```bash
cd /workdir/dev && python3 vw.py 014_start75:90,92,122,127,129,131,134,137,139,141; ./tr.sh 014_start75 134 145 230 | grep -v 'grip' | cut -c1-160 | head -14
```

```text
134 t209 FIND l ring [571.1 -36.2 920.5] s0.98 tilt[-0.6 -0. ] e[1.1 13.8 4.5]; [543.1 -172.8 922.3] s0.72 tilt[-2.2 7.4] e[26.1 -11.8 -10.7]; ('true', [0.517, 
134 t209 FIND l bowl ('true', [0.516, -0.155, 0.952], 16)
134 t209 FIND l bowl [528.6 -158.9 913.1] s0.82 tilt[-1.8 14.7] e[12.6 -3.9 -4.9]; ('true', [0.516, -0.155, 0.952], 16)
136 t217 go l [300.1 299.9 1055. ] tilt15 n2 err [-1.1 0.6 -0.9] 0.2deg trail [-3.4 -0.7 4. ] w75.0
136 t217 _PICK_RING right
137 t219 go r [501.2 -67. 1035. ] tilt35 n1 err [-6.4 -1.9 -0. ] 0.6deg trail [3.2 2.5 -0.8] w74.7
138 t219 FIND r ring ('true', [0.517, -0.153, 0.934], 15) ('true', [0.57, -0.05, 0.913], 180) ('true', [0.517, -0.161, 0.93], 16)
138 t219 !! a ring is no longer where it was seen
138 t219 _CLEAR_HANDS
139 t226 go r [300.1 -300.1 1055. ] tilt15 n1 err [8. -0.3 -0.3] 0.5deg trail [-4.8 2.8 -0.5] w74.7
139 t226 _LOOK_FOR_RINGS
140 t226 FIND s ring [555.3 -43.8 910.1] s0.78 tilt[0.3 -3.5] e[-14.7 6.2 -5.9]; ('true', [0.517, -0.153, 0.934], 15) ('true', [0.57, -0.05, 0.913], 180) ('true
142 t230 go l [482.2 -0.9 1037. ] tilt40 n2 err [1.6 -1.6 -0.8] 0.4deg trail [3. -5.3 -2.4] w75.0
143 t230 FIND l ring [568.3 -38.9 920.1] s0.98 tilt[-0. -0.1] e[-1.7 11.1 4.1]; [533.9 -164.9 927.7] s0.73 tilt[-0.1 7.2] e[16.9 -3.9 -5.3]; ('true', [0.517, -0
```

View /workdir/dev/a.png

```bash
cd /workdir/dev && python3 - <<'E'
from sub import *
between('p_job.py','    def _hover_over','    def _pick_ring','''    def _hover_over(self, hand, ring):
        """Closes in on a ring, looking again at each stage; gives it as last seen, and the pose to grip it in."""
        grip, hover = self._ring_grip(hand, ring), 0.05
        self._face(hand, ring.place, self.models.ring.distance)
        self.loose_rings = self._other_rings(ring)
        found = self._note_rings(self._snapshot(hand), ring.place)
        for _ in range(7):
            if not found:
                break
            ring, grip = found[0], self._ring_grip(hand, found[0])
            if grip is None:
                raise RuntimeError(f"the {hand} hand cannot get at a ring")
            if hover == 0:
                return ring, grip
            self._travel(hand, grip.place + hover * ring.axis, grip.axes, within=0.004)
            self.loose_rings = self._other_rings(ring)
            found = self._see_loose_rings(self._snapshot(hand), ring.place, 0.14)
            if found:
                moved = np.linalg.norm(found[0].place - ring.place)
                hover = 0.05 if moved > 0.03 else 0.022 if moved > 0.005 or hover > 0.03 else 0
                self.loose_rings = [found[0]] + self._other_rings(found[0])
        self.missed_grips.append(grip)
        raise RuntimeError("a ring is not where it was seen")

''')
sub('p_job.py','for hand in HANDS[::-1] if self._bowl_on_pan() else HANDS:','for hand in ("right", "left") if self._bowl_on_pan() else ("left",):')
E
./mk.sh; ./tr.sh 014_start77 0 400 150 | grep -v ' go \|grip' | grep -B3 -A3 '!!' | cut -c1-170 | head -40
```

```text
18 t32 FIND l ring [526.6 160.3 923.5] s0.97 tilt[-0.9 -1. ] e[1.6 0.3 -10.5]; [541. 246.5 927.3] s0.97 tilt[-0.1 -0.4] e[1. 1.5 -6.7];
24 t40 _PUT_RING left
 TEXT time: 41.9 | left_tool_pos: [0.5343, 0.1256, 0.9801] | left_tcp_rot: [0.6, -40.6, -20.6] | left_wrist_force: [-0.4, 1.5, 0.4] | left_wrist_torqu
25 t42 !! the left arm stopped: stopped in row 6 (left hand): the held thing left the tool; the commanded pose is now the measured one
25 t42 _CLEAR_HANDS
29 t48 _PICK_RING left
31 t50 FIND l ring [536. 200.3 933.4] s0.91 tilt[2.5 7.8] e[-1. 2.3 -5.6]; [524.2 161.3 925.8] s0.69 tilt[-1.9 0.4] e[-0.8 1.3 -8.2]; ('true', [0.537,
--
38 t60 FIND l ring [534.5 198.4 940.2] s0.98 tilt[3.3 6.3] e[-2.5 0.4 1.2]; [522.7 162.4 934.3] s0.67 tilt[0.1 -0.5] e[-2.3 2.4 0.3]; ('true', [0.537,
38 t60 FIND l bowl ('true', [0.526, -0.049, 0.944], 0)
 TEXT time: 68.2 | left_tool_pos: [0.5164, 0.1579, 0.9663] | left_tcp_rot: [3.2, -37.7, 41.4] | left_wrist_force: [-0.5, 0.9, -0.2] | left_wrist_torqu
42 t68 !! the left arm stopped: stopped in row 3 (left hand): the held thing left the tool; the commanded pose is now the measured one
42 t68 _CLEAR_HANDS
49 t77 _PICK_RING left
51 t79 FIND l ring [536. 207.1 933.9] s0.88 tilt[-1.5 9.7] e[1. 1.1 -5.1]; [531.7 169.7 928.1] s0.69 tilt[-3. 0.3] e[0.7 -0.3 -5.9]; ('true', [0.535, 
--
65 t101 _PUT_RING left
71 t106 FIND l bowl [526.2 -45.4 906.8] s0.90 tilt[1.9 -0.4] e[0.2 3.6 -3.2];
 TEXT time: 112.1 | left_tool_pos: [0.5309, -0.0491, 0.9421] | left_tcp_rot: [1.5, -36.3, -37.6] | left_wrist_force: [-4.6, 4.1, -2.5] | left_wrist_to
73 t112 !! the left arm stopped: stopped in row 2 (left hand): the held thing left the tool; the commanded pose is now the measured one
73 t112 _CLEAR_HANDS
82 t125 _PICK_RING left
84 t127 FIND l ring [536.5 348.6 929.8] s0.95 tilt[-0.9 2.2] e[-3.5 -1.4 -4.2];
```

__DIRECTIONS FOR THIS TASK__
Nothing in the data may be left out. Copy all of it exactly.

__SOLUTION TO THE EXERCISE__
```bash
cd /workdir/dev && python3 vw.py 014_start75:90,92,122,127,129,131,134,137,139,141; ./tr.sh 014_start75 134 145 230 | grep -v 'grip' | cut -c1-160 | head -14
```

```text
134 t209 FIND l ring [571.1 -36.2 920.5] s0.98 tilt[-0.6 -0. ] e[1.1 13.8 4.5]; [543.1 -172.8 922.3] s0.72 tilt[-2.2 7.4] e[26.1 -11.8 -10.7]; ('true', [0.517, 
134 t209 FIND l bowl ('true', [0.516, -0.155, 0.952], 16)
134 t209 FIND l bowl [528.6 -158.9 913.1] s0.82 tilt[-1.8 14.7] e[12.6 -3.9 -4.9]; ('true', [0.516, -0.155, 0.952], 16)
136 t217 go l [300.1 299.9 1055. ] tilt15 n2 err [-1.1 0.6 -0.9] 0.2deg trail [-3.4 -0.7 4. ] w75.0
136 t217 _PICK_RING right
137 t219 go r [501.2 -67. 1035. ] tilt35 n1 err [-6.4 -1.9 -0. ] 0.6deg trail [3.2 2.5 -0.8] w74.7
138 t219 FIND r ring ('true', [0.517, -0.153, 0.934], 15) ('true', [0.57, -0.05, 0.913], 180) ('true', [0.517, -0.161, 0.93], 16)
138 t219 !! a ring is no longer where it was seen
138 t219 _CLEAR_HANDS
139 t226 go r [300.1 -300.1 1055. ] tilt15 n1 err [8. -0.3 -0.3] 0.5deg trail [-4.8 2.8 -0.5] w74.7
139 t226 _LOOK_FOR_RINGS
140 t226 FIND s ring [555.3 -43.8 910.1] s0.78 tilt[0.3 -3.5] e[-14.7 6.2 -5.9]; ('true', [0.517, -0.153, 0.934], 15) ('true', [0.57, -0.05, 0.913], 180) ('true
142 t230 go l [482.2 -0.9 1037. ] tilt40 n2 err [1.6 -1.6 -0.8] 0.4deg trail [3. -5.3 -2.4] w75.0
143 t230 FIND l ring [568.3 -38.9 920.1] s0.98 tilt[-0. -0.1] e[-1.7 11.1 4.1]; [533.9 -164.9 927.7] s0.73 tilt[-0.1 7.2] e[16.9 -3.9 -5.3]; ('true', [0.517, -0
```

View /workdir/dev/a.png

```bash
cd /workdir/dev && python3 - <<'E'
from sub import *
between('p_job.py','    def _hover_over','    def _pick_ring','''    def _hover_over(self, hand, ring):
        """Closes in on a ring, looking again at each stage; gives it as last seen, and the pose to grip it in."""
        grip, hover = self._ring_grip(hand, ring), 0.05
        self._face(hand, ring.place, self.models.ring.distance)
        self.loose_rings = self._other_rings(ring)
        found = self._note_rings(self._snapshot(hand), ring.place)
        for _ in range(7):
            if not found:
                break
            ring, grip = found[0], self._ring_grip(hand, found[0])
            if grip is None:
                raise RuntimeError(f"the {hand} hand cannot get at a ring")
            if hover == 0:
                return ring, grip
            self._travel(hand, grip.place + hover * ring.axis, grip.axes, within=0.004)
            self.loose_rings = self._other_rings(ring)
            found = self._see_loose_rings(self._snapshot(hand), ring.place, 0.14)
            if found:
                moved = np.linalg.norm(found[0].place - ring.place)
                hover = 0.05 if moved > 0.03 else 0.022 if moved > 0.005 or hover > 0.03 else 0
                self.loose_rings = [found[0]] + self._other_rings(found[0])
        self.missed_grips.append(grip)
        raise RuntimeError("a ring is not where it was seen")

''')
sub('p_job.py','for hand in HANDS[::-1] if self._bowl_on_pan() else HANDS:','for hand in ("right", "left") if self._bowl_on_pan() else ("left",):')
E
./mk.sh; ./tr.sh 014_start77 0 400 150 | grep -v ' go \|grip' | grep -B3 -A3 '!!' | cut -c1-170 | head -40
```

```text
18 t32 FIND l ring [526.6 160.3 923.5] s0.97 tilt[-0.9 -1. ] e[1.6 0.3 -10.5]; [541. 246.5 927.3] s0.97 tilt[-0.1 -0.4] e[1. 1.5 -6.7];
24 t40 _PUT_RING left
 TEXT time: 41.9 | left_tool_pos: [0.5343, 0.1256, 0.9801] | left_tcp_rot: [0.6, -40.6, -20.6] | left_wrist_force: [-0.4, 1.5, 0.4] | left_wrist_torqu
25 t42 !! the left arm stopped: stopped in row 6 (left hand): the held thing left the tool; the commanded pose is now the measured one
25 t42 _CLEAR_HANDS
29 t48 _PICK_RING left
31 t50 FIND l ring [536. 200.3 933.4] s0.91 tilt[2.5 7.8] e[-1. 2.3 -5.6]; [524.2 161.3 925.8] s0.69 tilt[-1.9 0.4] e[-0.8 1.3 -8.2]; ('true', [0.537,
--
38 t60 FIND l ring [534.5 198.4 940.2] s0.98 tilt[3.3 6.3] e[-2.5 0.4 1.2]; [522.7 162.4 934.3] s0.67 tilt[0.1 -0.5] e[-2.3 2.4 0.3]; ('true', [0.537,
38 t60 FIND l bowl ('true', [0.526, -0.049, 0.944], 0)
 TEXT time: 68.2 | left_tool_pos: [0.5164, 0.1579, 0.9663] | left_tcp_rot: [3.2, -37.7, 41.4] | left_wrist_force: [-0.5, 0.9, -0.2] | left_wrist_torqu
42 t68 !! the left arm stopped: stopped in row 3 (left hand): the held thing left the tool; the commanded pose is now the measured one
42 t68 _CLEAR_HANDS
49 t77 _PICK_RING left
51 t79 FIND l ring [536. 207.1 933.9] s0.88 tilt[-1.5 9.7] e[1. 1.1 -5.1]; [531.7 169.7 928.1] s0.69 tilt[-3. 0.3] e[0.7 -0.3 -5.9]; ('true', [0.535, 
--
65 t101 _PUT_RING left
71 t106 FIND l bowl [526.2 -45.4 906.8] s0.90 tilt[1.9 -0.4] e[0.2 3.6 -3.2];
 TEXT time: 112.1 | left_tool_pos: [0.5309, -0.0491, 0.9421] | left_tcp_rot: [1.5, -36.3, -37.6] | left_wrist_force: [-4.6, 4.1, -2.5] | left_wrist_to
73 t112 !! the left arm stopped: stopped in row 2 (left hand): the held thing left the tool; the commanded pose is now the measured one
73 t112 _CLEAR_HANDS
82 t125 _PICK_RING left
84 t127 FIND l ring [536.5 348.6 929.8] s0.95 tilt[-0.9 2.2] e[-3.5 -1.4 -4.2];
```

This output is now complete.